Peggi Anne Tebben Recipe

By Peggi Anne Tebben cookiequeen

I got the original recipe out of a 1974 Southern Living Cookies Cookbook. I have been making them since then. I do a few things different to make it mine. These cookies are crispy & melt in your mouth. I also never make a single batch. I make at least a double batch every time.They go quick
I use my Kitchen Aid mixer with rotating bowl & turn it on when I first start & keep it running until I finish mixing them. I don't know if that has anything to do with how good they are or not. I also only use JIF peanut butter. I've tried other brands & was not please at all with the taste.
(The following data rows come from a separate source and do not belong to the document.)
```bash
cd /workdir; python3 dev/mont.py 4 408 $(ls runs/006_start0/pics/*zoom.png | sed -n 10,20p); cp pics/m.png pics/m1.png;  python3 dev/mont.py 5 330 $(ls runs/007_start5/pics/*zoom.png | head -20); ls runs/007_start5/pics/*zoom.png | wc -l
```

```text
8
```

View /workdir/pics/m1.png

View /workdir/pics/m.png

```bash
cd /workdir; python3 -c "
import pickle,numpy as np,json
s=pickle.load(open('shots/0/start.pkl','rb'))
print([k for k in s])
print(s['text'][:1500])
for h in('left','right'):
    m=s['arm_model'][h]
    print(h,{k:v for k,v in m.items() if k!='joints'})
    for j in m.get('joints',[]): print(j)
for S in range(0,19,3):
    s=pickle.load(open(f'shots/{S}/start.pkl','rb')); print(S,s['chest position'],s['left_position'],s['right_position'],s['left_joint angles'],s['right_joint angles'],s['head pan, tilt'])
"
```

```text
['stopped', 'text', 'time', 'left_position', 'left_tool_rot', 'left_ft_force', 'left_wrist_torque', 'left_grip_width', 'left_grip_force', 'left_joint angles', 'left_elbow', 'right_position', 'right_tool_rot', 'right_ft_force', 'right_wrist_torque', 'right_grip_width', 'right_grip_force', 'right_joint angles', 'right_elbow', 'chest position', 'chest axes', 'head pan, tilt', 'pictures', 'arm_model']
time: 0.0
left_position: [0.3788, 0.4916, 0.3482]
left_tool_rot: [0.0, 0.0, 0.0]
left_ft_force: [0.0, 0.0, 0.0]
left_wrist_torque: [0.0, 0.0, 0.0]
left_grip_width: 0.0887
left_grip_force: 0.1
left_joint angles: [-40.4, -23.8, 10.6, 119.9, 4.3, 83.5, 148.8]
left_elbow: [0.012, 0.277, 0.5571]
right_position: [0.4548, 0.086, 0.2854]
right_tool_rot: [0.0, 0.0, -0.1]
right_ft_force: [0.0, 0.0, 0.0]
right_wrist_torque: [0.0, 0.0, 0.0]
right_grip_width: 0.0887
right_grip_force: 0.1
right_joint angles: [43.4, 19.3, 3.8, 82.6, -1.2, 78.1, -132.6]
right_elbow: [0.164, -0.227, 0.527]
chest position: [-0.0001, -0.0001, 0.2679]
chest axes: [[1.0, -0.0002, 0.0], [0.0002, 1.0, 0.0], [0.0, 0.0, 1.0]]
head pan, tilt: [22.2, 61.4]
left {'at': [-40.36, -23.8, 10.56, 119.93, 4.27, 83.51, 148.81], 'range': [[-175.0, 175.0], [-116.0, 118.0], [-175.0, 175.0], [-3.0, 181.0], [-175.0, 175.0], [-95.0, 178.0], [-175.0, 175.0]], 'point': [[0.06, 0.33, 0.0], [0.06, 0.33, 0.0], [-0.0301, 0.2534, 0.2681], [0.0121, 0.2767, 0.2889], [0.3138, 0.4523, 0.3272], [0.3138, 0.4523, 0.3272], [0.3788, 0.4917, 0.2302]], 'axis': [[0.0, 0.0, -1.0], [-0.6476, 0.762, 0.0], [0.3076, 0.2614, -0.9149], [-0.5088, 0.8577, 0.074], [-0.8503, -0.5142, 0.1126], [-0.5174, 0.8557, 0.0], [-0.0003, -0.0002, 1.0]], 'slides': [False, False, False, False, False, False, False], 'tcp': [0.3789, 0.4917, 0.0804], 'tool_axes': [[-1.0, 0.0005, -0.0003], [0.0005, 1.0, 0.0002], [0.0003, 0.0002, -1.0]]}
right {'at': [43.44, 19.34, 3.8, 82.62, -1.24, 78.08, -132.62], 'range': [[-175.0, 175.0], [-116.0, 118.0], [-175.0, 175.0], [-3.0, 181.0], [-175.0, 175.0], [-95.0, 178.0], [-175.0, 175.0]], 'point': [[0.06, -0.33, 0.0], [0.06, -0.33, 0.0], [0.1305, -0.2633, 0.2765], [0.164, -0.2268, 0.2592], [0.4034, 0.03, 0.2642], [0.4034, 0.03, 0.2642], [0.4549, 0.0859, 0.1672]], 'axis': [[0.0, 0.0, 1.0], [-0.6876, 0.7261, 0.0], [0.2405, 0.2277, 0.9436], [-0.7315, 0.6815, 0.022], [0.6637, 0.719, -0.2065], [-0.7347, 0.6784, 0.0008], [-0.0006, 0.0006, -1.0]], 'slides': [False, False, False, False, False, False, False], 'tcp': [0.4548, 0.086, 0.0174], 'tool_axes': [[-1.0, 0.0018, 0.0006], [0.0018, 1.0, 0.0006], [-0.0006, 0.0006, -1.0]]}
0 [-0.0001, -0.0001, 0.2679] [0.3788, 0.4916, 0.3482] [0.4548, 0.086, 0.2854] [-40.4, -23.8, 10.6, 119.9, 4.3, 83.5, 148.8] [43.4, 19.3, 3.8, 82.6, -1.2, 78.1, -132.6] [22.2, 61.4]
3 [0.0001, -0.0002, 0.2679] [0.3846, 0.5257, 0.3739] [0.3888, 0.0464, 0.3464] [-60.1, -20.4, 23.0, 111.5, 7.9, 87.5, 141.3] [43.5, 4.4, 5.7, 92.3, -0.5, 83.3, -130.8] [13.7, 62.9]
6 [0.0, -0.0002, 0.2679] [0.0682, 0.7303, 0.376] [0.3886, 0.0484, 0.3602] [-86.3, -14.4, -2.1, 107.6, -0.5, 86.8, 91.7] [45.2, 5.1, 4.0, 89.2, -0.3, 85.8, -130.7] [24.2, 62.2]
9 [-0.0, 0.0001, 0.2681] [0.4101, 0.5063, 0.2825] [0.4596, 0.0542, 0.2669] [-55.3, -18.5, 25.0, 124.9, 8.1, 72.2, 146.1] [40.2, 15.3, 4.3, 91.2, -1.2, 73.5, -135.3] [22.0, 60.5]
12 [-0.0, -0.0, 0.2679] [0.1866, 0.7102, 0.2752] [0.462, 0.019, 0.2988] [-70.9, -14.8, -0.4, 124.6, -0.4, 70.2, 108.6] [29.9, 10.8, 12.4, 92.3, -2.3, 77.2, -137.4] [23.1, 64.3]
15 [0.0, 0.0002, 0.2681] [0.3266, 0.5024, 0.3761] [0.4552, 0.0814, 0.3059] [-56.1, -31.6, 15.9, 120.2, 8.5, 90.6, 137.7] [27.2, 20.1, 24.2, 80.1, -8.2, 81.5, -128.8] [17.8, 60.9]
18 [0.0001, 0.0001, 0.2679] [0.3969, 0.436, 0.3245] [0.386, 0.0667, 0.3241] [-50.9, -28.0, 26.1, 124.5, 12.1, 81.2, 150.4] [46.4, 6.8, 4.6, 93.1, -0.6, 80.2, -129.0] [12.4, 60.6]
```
The others were edible but who wants just edible?
I use a big spring loaded scoop to scoop the batter with, thus making them big. I make these every year when my hunters come up hunting, so they have something to take to the deer stands with them. They love them & ask for them every time.Sometimes I dust just a hint of sugar on them before baking.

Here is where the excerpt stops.